Ardarico frotó las palmas de las manos para limpiarlas de polvo.
—Pero piensas que nos atacarán en cuanto sepan dónde estamos —dijo; echándose hacia atrás en la carreta, sacó otro de sus mapas. Puso un pie en un radio de rueda de la carreta más próxima y apoyó el mapa en la rodilla.
—Si no lo hacen, les superaremos demasiado en número.
—Si tus cálculos son correctos, hay ya dos germanos por cada xiung.
Dietric no dijo nada. Ardarico miraba fijamente su mapa. Girando la cabeza, Dietric miró el campamento. Los guerreros germanos se movían en él a oleadas, laboriosos, ordenando el campamento en filas. Bajo la brillante luz del sol, sus barbas y cabellos amarillos parecían rojizos. En algunos puntos estaban descargando alguna carreta. En medio del campamento el río se enroscaba en una curva cerrada.

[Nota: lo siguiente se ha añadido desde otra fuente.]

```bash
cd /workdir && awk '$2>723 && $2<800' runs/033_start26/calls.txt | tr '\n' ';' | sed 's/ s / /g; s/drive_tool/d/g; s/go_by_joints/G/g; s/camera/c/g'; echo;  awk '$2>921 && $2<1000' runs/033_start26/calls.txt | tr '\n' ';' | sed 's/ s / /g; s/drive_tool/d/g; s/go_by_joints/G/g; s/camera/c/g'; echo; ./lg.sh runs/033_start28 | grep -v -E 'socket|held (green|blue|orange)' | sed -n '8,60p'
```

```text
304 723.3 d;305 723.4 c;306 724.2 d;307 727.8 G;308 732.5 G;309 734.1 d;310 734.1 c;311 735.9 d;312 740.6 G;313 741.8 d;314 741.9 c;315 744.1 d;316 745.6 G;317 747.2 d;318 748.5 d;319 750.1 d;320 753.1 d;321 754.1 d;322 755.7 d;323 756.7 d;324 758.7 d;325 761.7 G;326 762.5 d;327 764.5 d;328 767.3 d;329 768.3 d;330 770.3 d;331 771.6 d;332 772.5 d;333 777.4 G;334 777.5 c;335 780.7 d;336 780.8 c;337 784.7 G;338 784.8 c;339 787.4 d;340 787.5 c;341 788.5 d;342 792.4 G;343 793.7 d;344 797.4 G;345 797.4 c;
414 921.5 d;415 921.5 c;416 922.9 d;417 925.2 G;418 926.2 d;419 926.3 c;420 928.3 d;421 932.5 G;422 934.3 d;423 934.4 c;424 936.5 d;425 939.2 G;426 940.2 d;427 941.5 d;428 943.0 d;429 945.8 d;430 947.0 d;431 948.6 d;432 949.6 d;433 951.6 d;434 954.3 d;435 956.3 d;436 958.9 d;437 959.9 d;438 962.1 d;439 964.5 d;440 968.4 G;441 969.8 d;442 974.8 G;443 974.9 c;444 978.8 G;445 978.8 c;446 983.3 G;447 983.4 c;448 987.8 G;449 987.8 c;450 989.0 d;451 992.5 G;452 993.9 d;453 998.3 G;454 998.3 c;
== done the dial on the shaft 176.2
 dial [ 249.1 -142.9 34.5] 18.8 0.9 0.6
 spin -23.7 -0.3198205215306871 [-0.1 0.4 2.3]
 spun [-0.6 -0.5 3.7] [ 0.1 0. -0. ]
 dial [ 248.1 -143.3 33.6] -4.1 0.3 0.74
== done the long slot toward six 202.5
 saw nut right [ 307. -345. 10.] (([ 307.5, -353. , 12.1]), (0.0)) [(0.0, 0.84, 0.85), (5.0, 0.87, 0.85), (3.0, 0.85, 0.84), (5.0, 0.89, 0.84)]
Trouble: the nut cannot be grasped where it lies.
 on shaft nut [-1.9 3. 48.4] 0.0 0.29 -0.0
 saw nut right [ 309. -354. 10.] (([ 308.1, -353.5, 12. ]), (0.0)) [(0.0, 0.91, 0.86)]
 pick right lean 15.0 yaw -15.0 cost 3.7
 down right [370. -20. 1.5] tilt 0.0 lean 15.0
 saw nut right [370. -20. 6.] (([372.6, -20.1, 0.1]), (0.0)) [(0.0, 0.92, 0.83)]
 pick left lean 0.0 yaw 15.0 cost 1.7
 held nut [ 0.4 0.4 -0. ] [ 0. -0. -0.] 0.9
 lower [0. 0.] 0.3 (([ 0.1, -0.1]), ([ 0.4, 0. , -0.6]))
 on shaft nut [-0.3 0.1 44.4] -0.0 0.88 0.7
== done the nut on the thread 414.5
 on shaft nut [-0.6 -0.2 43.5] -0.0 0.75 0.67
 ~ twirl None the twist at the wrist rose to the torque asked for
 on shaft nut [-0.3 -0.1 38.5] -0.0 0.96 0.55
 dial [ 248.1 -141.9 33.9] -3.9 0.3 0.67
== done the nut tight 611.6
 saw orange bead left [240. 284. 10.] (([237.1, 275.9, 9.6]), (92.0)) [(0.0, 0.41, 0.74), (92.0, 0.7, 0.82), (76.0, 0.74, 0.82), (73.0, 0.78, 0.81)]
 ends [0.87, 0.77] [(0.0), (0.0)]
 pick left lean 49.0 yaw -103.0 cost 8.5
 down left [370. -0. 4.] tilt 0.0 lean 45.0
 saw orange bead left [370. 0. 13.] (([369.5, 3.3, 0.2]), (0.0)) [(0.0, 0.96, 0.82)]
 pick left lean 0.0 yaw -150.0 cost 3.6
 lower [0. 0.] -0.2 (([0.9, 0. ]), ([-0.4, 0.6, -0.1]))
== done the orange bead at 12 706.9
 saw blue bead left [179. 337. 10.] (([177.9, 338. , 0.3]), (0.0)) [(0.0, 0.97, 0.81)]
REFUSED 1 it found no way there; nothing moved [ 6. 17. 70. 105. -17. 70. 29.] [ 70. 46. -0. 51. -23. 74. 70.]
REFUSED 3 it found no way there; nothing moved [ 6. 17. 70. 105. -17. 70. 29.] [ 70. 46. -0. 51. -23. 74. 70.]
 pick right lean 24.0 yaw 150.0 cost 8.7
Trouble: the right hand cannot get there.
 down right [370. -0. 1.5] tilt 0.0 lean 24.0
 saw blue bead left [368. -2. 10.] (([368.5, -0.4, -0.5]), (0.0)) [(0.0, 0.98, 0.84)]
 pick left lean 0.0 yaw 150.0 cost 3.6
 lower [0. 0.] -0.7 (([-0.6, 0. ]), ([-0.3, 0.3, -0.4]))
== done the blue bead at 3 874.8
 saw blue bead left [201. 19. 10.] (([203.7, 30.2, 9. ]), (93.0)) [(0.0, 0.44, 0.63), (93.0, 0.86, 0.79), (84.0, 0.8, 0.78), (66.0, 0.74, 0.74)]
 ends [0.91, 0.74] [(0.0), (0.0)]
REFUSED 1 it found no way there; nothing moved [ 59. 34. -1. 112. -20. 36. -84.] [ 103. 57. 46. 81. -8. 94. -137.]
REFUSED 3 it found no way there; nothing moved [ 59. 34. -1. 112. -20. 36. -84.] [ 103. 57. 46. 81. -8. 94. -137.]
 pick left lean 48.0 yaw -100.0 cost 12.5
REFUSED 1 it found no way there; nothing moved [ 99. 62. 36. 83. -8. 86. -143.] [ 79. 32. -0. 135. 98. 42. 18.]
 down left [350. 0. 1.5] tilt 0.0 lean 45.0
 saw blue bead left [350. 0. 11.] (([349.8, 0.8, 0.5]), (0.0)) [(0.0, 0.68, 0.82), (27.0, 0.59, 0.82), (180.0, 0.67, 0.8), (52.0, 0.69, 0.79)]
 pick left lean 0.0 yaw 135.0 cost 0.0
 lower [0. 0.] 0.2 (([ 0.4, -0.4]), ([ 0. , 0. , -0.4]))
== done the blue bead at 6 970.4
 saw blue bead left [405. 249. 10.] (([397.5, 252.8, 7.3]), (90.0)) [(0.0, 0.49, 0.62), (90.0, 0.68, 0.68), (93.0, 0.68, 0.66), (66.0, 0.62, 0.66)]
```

—¿Piensas que han elegido un nuevo qaghan? —preguntó Ardarico.
—No lo sé —contestó Dietric sacudiendo la cabeza.
Se volvió hacia su padre. Ardarico le miraba con sagacidad. Como deferencia hacia él, Dietric bajó los ojos.
—¿Echas de menos realmente a tus amigos hunos? —preguntó Ardarico.
Dietric se levantó y se fue sin contestar.
Los hunos se enteraron al amanecer de que los germanos avanzaban hacia ellos.
De fuego en fuego el rumor se extendió entre los escasos hombres que no se habían dormido, y despertaron a todos los hombres que pudieron. Nadie se ponía de acuerdo en quién les mandaba, pero todos querían atacar a los germanos. Algunos cogieron los caballos y salieron al campo nada más enterarse de la noticia. Otros esperaron lo suficiente para reunirse en un grupo de veinte o treinta. Casi todos salieron de debajo de las mantas, se pusieron la ropa, comieron, orinaron, prepararon el equipo de guerra y fueron a despertar a sus amigos con la idea de salir del campamento hacia el mediodía. Al fin y al cabo, los germanos no iban a desaparecer.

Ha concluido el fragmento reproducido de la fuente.